- Year: 2018
- Vol: 5
- Number: 2
One of the most well-known requirements in educational settings is the need to know what happens in a course, lesson plan or full academic programme. That is true for any type of education but in particular for Open Education with the multiple dimensions of openness. On the one hand, educators (i.e. teachers, professors, tutors, etc.) and practitioners in Open Education need to reshape the course plan according to the actual features of the learners (e.g., learning styles, motivation, performance, et cetera) and therefore they require real-time analytical information to supervise, assess, adapt and offer feedback to the learners. On the other hand, Open Education offers specific opportunities through online learning using Open Educational Resources (OER) and providing Massive Open Online Courses (MOOCs). The online environments and platforms provide huge amount of data on all activities (a huge Excel sheet, labelled as Big Data).
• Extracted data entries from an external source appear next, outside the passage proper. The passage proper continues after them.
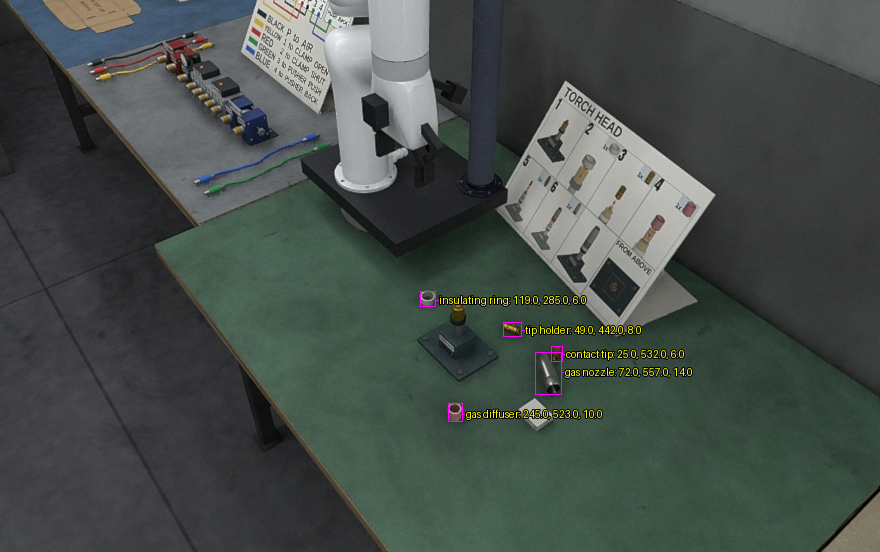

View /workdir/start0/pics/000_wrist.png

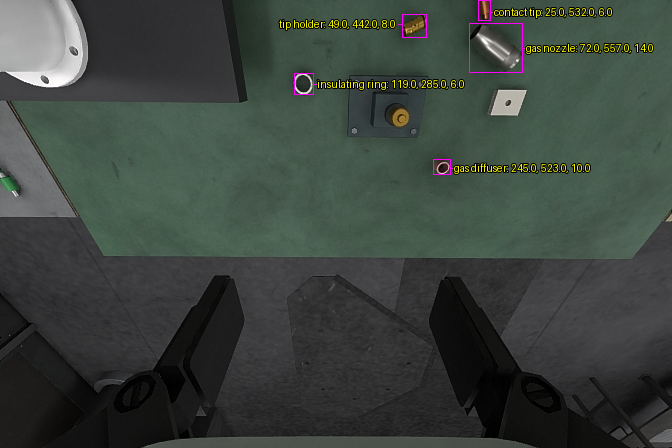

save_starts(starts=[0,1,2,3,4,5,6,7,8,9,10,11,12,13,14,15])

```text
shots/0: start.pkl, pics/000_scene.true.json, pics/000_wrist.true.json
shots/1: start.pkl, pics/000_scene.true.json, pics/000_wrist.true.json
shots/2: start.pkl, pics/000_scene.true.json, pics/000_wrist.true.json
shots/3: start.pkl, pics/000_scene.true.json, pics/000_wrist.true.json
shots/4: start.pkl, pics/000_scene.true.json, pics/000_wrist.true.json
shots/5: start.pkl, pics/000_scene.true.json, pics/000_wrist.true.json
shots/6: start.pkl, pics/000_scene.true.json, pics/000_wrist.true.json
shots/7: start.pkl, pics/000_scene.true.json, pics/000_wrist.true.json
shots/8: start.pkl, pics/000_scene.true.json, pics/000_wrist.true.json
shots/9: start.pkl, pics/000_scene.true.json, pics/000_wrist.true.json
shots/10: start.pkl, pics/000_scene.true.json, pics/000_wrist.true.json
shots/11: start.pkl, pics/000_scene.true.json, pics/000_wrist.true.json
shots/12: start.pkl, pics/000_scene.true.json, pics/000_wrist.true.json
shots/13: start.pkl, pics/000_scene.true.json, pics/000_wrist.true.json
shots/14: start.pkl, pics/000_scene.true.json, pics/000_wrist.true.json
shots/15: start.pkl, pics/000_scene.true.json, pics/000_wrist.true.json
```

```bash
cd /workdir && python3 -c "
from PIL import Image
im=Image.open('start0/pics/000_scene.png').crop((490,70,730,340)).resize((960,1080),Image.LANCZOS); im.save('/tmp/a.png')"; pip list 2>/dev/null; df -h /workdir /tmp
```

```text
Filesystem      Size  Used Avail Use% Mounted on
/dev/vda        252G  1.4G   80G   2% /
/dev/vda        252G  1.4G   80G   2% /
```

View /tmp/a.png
More importantly, Open Education with open teaching and learning is now commonly shaped by a learner- centred approach that pushes the learners to be the driver of their own learning. That is, learners require awareness to self-assess their progress along the course and make decisions for their next steps. In short, Open Education is now an always changing process that requires effective support for the decision making process by the educators and the learners.
Open Education can benefit from Big Data and Learning Analytics used and analysed in the right way as well as Open Education can be the enabler for a broader implementation and acceptance of Big Data and Learning Analytics, again if realized in the correct way. Recent research shows the upcoming relevance of Big Data in Open Education through decision support systems aiming at learners and educators, usually representing the information with information visualization techniques and dashboards. There are a lot of on-going research projects related Learning Analytics and Open Education that are producing interesting results to improve learning quality and to achieve societal impact. In this special issue, we present just a selection of fine papers focused on analytics (Moreno et al.), an intelligent assistant, higher education, vocational education, employment, gamification, augmented reality and Open Educational Resources. We hope that the reader enjoys as much as we did, as editors of this double-blind, peer reviewed compilation.